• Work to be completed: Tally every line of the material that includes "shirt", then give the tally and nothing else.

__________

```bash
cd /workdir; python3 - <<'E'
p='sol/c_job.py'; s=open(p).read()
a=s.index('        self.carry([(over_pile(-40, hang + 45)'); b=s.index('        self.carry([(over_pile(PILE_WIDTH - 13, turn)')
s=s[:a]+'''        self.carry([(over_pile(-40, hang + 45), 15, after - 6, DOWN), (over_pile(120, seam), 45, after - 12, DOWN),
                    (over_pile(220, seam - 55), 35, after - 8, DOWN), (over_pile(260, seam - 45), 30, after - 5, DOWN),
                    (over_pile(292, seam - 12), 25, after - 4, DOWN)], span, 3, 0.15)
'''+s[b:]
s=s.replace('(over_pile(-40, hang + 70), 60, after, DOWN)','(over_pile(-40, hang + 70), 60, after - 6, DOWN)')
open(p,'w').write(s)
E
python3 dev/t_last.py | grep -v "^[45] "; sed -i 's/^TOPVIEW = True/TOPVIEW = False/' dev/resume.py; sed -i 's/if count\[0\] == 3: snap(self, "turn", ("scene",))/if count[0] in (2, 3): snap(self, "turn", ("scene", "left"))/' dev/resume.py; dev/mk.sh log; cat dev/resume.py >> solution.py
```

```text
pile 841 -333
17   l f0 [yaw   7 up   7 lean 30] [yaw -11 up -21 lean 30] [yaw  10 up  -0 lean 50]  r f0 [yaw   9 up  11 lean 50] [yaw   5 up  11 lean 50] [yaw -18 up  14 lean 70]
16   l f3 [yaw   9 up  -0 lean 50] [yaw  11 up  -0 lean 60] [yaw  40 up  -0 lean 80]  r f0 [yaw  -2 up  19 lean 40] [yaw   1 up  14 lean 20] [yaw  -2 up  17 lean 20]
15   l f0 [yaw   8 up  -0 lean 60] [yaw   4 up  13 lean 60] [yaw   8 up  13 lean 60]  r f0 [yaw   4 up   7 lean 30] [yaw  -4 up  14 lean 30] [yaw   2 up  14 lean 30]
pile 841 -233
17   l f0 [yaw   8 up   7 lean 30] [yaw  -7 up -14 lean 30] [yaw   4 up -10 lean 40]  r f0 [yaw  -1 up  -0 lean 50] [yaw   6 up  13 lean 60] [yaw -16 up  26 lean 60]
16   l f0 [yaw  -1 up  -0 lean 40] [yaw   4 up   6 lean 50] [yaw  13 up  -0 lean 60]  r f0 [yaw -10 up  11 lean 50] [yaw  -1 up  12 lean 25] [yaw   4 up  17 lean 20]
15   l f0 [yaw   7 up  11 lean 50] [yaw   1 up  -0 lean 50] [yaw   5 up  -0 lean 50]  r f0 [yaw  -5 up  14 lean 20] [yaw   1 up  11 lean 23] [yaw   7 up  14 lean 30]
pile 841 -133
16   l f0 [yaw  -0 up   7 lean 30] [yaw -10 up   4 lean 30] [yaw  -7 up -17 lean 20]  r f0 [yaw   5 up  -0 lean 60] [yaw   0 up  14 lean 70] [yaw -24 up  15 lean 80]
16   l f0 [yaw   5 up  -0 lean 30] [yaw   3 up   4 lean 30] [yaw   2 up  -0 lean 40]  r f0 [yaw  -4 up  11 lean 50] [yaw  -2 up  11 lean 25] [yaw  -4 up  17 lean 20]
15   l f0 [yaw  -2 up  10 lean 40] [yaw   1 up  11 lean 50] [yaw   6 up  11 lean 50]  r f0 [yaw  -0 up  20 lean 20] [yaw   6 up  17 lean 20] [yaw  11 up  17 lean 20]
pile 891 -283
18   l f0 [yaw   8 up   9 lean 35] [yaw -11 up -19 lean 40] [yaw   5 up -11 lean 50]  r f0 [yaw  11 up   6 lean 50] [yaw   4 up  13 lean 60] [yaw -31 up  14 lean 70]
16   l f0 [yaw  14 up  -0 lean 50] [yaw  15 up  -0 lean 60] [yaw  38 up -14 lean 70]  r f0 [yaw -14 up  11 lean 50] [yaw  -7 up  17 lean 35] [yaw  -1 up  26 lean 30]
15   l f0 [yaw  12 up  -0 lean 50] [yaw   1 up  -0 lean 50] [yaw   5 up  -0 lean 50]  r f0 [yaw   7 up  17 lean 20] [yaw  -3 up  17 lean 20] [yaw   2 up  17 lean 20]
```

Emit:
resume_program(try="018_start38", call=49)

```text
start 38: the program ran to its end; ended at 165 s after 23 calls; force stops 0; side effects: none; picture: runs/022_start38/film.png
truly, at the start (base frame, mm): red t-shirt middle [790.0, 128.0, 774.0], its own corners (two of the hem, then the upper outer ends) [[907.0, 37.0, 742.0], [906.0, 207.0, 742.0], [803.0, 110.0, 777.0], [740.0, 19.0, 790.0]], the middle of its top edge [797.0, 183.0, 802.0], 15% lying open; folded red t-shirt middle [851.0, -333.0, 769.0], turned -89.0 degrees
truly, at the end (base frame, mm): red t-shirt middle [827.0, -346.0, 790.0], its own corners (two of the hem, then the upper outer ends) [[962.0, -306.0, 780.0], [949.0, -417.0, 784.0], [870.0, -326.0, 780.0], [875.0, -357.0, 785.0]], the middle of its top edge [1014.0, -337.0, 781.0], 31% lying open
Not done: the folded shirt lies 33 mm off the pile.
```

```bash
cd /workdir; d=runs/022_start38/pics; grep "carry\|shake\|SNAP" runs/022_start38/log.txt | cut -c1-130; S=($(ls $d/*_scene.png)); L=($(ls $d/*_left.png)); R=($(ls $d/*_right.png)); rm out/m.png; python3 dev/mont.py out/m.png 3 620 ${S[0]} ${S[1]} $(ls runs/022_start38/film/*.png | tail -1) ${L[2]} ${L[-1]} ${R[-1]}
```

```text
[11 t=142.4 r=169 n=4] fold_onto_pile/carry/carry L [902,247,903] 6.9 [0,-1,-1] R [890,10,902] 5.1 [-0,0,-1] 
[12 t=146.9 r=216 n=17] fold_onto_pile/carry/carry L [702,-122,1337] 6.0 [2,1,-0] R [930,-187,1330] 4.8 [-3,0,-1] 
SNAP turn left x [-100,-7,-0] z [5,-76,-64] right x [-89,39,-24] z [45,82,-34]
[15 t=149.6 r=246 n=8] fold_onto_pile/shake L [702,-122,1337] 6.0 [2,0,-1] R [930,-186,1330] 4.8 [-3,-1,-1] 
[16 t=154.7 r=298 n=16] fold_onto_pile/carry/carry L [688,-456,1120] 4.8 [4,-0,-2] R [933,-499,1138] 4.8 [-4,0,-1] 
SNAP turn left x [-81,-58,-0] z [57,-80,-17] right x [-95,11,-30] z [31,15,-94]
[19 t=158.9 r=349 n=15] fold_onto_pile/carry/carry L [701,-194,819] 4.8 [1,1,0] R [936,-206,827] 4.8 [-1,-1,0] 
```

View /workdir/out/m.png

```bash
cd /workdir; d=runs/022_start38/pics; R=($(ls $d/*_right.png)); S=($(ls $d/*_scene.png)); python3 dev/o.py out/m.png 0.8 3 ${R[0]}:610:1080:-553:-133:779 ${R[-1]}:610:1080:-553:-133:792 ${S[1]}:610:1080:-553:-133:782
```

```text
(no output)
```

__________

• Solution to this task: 3